Learning the signs and knowing how to respond helps you advocate for children when they need it most

By recognizing the signs, you can help a child access safety and support.

Children who have been abused may display a wide variety of emotional, behavioral, or physical signs and symptoms.  And, sometimes they may not display any symptoms at all.

What is most important is that if you notice changes in a child that you let them know you are concerned, want to help, and that they can come to you for anything and you will not be upset. 

The signs below do not necessarily mean abuse is happening, but can serve as a guide to understanding an abused child’s behavior.

Behavioral Signs:

  • Acting withdrawn or detached
  • Acting out at home, school, or in social settings
  • Excessive or unusual clinginess
  • Sudden mood swings
  • Self-injury
  • Changes in eating patterns
  • Running away from home
  • Knowledge of sexual activity more extensive than what it should be for their stage of development
  • Alludes to secret knowledge

Emotional Signs:

  • Fear of being alone
  • Fear of going to bed
  • Fear of going to a certain place or visit a certain person/people

Physical Signs:

  • Bruises, cuts, bleeding, welts, burn marks
  • Trouble sitting, standing, or stiff/forced movements
  • Stained, torn, bloody clothes and/or undergarments
  • Trouble eating or drinking
  • Nightmares
  • Bedwetting and/or thumb-sucking at an age beyond developmental appropriateness
  • Presence of a sexually transmitted disease or pregnancy
  • Frequent headaches or other pain
  • Money, expensive items, or clothing without financial means or reason

In addition to signs a child may exhibit, it is also important to pay attention to how people around a child are behaving. While most people are being genuinely nice or helpful, be mindful when someone seems to always want to babysit, spend time with a child, or take a child places alone or without the parents/primary caretaker.

download a pdf of The Signs

Know How to Respond

If you suspect a child is being hurt, it’s important to know what to do:

DO

  • Talk to the child and let them know that you’re interested in how they’re doing.
  • You can say things like: “I’m concerned about you. You seem (worried, sad, anxious, afraid, etc.)”.  Or, “I noticed you (missed a few days of school, seem tired, have been behaving differently).
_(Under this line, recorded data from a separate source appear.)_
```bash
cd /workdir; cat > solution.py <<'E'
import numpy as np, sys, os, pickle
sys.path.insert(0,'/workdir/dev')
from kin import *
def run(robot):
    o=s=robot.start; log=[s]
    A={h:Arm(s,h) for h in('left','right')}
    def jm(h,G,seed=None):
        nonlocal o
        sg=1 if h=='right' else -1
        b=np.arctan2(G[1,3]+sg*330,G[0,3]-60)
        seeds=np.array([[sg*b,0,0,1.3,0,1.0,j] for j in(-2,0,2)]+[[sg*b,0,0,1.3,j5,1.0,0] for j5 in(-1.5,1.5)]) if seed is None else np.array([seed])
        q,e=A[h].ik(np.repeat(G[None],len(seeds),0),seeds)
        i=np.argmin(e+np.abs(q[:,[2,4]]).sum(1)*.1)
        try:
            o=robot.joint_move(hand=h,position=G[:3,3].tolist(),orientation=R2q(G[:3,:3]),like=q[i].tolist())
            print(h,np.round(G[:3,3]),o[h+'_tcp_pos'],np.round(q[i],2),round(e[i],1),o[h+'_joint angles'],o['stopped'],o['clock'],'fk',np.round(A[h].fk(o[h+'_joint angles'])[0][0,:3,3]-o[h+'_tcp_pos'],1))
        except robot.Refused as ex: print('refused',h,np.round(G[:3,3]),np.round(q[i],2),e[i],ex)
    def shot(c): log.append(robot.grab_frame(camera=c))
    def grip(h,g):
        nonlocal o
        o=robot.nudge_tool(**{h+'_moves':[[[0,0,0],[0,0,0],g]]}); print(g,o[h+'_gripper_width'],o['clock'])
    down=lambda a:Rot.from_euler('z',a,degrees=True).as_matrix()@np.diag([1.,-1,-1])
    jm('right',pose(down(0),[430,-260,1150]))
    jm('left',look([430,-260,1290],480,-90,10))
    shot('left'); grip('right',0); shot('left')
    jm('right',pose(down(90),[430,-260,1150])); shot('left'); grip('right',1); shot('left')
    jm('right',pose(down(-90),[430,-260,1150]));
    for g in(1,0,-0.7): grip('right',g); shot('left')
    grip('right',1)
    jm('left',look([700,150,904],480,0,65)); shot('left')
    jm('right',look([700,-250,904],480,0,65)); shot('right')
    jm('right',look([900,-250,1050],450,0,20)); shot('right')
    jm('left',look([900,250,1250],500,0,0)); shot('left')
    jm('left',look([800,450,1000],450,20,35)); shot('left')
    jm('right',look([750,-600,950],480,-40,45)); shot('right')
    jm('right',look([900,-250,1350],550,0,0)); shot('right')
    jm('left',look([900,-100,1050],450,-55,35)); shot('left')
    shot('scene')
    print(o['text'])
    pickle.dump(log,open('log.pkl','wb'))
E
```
Is everything is ok?”
  • Use language that fits the child’s age that they will understand.
  • Be patient and try not to insert words when they are talking.
  • Let the child tell you what they choose to tell when they are ready and able.
  • Listen carefully to what the child is saying.
  • Let the child use their own words.
  • Reassure the child that they have not done anything wrong.
  • Let the child know that it was brave to tell, that you care about them, and that you are going to get help.
  • Remain calm. This may feel challenging, but remember that the child has identified you as a person that they can trust.  If the child senses you are upset, they may think they have done something wrong.
  • Make sure the child is in a safe place and contact Child Protective Services or the police. If the child is in immediate danger, call 911.

DON’T

  • Don’t try to conduct an investigation or gather all the facts. Leave the details to the professionals.
  • Don’t ask leading or suggestive questions.  Instead of “Did someone do that to you?" ask “How did you get hurt?”
  • Don’t ask “W” questions such as who, where, when or why.
  • Don’t promise the child that you won’t tell anyone else. Let the child know that their safety is important and that you have a responsibility to tell other adults to make sure that they are safe.
  • If the child is worried about others knowing, ask “What are you worried will happen?”  Be reassuring but, again, do not make promises about the future.
  • If the suspect is named, do not try to contact them, or let them know what was shared with you.
  • If you know the suspect, do not make any judgments or comments about that person. It may be someone that the child loves (and possibly someone that you care about, as well).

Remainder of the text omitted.